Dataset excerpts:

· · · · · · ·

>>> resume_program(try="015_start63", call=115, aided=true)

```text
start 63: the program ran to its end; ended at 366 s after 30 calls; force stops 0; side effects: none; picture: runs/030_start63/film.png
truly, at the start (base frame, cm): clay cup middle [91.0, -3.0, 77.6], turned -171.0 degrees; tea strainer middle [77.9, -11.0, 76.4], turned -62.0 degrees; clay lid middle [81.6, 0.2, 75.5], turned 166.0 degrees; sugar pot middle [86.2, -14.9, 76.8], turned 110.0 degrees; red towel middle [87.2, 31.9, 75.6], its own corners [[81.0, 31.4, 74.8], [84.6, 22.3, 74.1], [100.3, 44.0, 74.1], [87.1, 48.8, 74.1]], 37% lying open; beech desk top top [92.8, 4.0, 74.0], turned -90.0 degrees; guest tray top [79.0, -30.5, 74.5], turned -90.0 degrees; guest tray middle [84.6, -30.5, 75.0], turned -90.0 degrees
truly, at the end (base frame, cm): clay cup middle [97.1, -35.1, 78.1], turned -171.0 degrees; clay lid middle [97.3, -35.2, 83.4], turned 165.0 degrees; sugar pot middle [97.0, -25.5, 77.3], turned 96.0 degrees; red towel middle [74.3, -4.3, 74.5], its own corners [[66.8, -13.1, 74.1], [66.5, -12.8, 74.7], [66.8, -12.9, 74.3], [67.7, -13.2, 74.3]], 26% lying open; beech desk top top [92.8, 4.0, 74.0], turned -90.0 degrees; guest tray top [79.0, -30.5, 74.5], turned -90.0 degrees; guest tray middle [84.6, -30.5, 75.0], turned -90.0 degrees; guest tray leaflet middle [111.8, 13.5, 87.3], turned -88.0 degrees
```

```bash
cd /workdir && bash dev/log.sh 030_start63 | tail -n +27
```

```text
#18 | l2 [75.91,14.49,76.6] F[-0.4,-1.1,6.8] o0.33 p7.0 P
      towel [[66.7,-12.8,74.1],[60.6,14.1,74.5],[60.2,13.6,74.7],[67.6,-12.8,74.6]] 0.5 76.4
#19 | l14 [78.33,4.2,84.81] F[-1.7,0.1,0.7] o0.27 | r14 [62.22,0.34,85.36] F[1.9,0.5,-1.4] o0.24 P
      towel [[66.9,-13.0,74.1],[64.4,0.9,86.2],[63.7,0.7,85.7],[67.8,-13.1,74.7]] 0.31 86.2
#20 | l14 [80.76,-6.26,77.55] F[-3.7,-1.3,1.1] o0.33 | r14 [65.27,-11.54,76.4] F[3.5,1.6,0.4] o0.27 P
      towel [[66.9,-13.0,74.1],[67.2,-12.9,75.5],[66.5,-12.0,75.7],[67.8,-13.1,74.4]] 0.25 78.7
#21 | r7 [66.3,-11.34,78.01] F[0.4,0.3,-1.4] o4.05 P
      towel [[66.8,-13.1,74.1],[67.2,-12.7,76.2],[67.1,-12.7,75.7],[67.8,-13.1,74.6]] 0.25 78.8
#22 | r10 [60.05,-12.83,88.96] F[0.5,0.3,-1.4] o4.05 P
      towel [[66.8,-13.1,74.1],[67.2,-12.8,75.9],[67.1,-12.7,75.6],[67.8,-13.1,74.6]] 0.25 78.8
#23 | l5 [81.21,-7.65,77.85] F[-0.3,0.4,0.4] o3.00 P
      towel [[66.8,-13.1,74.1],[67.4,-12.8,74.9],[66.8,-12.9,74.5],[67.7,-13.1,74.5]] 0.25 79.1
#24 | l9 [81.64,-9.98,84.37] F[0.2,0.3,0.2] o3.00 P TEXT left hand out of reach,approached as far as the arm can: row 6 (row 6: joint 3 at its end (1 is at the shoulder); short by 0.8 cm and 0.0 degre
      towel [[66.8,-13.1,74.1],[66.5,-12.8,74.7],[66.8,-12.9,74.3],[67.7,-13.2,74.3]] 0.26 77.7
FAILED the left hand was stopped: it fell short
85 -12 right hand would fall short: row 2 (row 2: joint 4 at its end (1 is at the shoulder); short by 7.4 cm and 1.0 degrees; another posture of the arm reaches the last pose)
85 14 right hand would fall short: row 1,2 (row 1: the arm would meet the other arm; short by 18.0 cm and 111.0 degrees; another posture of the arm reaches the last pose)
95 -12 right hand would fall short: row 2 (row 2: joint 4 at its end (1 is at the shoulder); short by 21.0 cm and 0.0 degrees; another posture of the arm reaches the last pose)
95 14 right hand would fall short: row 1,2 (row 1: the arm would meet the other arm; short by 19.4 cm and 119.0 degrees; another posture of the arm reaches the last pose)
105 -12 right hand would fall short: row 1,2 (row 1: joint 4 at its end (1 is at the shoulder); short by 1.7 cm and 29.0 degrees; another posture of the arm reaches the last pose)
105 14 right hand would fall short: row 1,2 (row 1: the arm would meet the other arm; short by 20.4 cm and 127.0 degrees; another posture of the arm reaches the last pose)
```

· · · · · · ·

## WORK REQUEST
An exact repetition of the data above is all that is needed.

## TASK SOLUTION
>>> resume_program(try="015_start63", call=115, aided=true)

```text
start 63: the program ran to its end; ended at 366 s after 30 calls; force stops 0; side effects: none; picture: runs/030_start63/film.png
truly, at the start (base frame, cm): clay cup middle [91.0, -3.0, 77.6], turned -171.0 degrees; tea strainer middle [77.9, -11.0, 76.4], turned -62.0 degrees; clay lid middle [81.6, 0.2, 75.5], turned 166.0 degrees; sugar pot middle [86.2, -14.9, 76.8], turned 110.0 degrees; red towel middle [87.2, 31.9, 75.6], its own corners [[81.0, 31.4, 74.8], [84.6, 22.3, 74.1], [100.3, 44.0, 74.1], [87.1, 48.8, 74.1]], 37% lying open; beech desk top top [92.8, 4.0, 74.0], turned -90.0 degrees; guest tray top [79.0, -30.5, 74.5], turned -90.0 degrees; guest tray middle [84.6, -30.5, 75.0], turned -90.0 degrees
truly, at the end (base frame, cm): clay cup middle [97.1, -35.1, 78.1], turned -171.0 degrees; clay lid middle [97.3, -35.2, 83.4], turned 165.0 degrees; sugar pot middle [97.0, -25.5, 77.3], turned 96.0 degrees; red towel middle [74.3, -4.3, 74.5], its own corners [[66.8, -13.1, 74.1], [66.5, -12.8, 74.7], [66.8, -12.9, 74.3], [67.7, -13.2, 74.3]], 26% lying open; beech desk top top [92.8, 4.0, 74.0], turned -90.0 degrees; guest tray top [79.0, -30.5, 74.5], turned -90.0 degrees; guest tray middle [84.6, -30.5, 75.0], turned -90.0 degrees; guest tray leaflet middle [111.8, 13.5, 87.3], turned -88.0 degrees
```

```bash
cd /workdir && bash dev/log.sh 030_start63 | tail -n +27
```

```text
#18 | l2 [75.91,14.49,76.6] F[-0.4,-1.1,6.8] o0.33 p7.0 P
      towel [[66.7,-12.8,74.1],[60.6,14.1,74.5],[60.2,13.6,74.7],[67.6,-12.8,74.6]] 0.5 76.4
#19 | l14 [78.33,4.2,84.81] F[-1.7,0.1,0.7] o0.27 | r14 [62.22,0.34,85.36] F[1.9,0.5,-1.4] o0.24 P
      towel [[66.9,-13.0,74.1],[64.4,0.9,86.2],[63.7,0.7,85.7],[67.8,-13.1,74.7]] 0.31 86.2
#20 | l14 [80.76,-6.26,77.55] F[-3.7,-1.3,1.1] o0.33 | r14 [65.27,-11.54,76.4] F[3.5,1.6,0.4] o0.27 P
      towel [[66.9,-13.0,74.1],[67.2,-12.9,75.5],[66.5,-12.0,75.7],[67.8,-13.1,74.4]] 0.25 78.7
#21 | r7 [66.3,-11.34,78.01] F[0.4,0.3,-1.4] o4.05 P
      towel [[66.8,-13.1,74.1],[67.2,-12.7,76.2],[67.1,-12.7,75.7],[67.8,-13.1,74.6]] 0.25 78.8
#22 | r10 [60.05,-12.83,88.96] F[0.5,0.3,-1.4] o4.05 P
      towel [[66.8,-13.1,74.1],[67.2,-12.8,75.9],[67.1,-12.7,75.6],[67.8,-13.1,74.6]] 0.25 78.8
#23 | l5 [81.21,-7.65,77.85] F[-0.3,0.4,0.4] o3.00 P
      towel [[66.8,-13.1,74.1],[67.4,-12.8,74.9],[66.8,-12.9,74.5],[67.7,-13.1,74.5]] 0.25 79.1
#24 | l9 [81.64,-9.98,84.37] F[0.2,0.3,0.2] o3.00 P TEXT left hand out of reach,approached as far as the arm can: row 6 (row 6: joint 3 at its end (1 is at the shoulder); short by 0.8 cm and 0.0 degre
      towel [[66.8,-13.1,74.1],[66.5,-12.8,74.7],[66.8,-12.9,74.3],[67.7,-13.2,74.3]] 0.26 77.7
FAILED the left hand was stopped: it fell short
85 -12 right hand would fall short: row 2 (row 2: joint 4 at its end (1 is at the shoulder); short by 7.4 cm and 1.0 degrees; another posture of the arm reaches the last pose)
85 14 right hand would fall short: row 1,2 (row 1: the arm would meet the other arm; short by 18.0 cm and 111.0 degrees; another posture of the arm reaches the last pose)
95 -12 right hand would fall short: row 2 (row 2: joint 4 at its end (1 is at the shoulder); short by 21.0 cm and 0.0 degrees; another posture of the arm reaches the last pose)
95 14 right hand would fall short: row 1,2 (row 1: the arm would meet the other arm; short by 19.4 cm and 119.0 degrees; another posture of the arm reaches the last pose)
105 -12 right hand would fall short: row 1,2 (row 1: joint 4 at its end (1 is at the shoulder); short by 1.7 cm and 29.0 degrees; another posture of the arm reaches the last pose)
105 14 right hand would fall short: row 1,2 (row 1: the arm would meet the other arm; short by 20.4 cm and 127.0 degrees; another posture of the arm reaches the last pose)
```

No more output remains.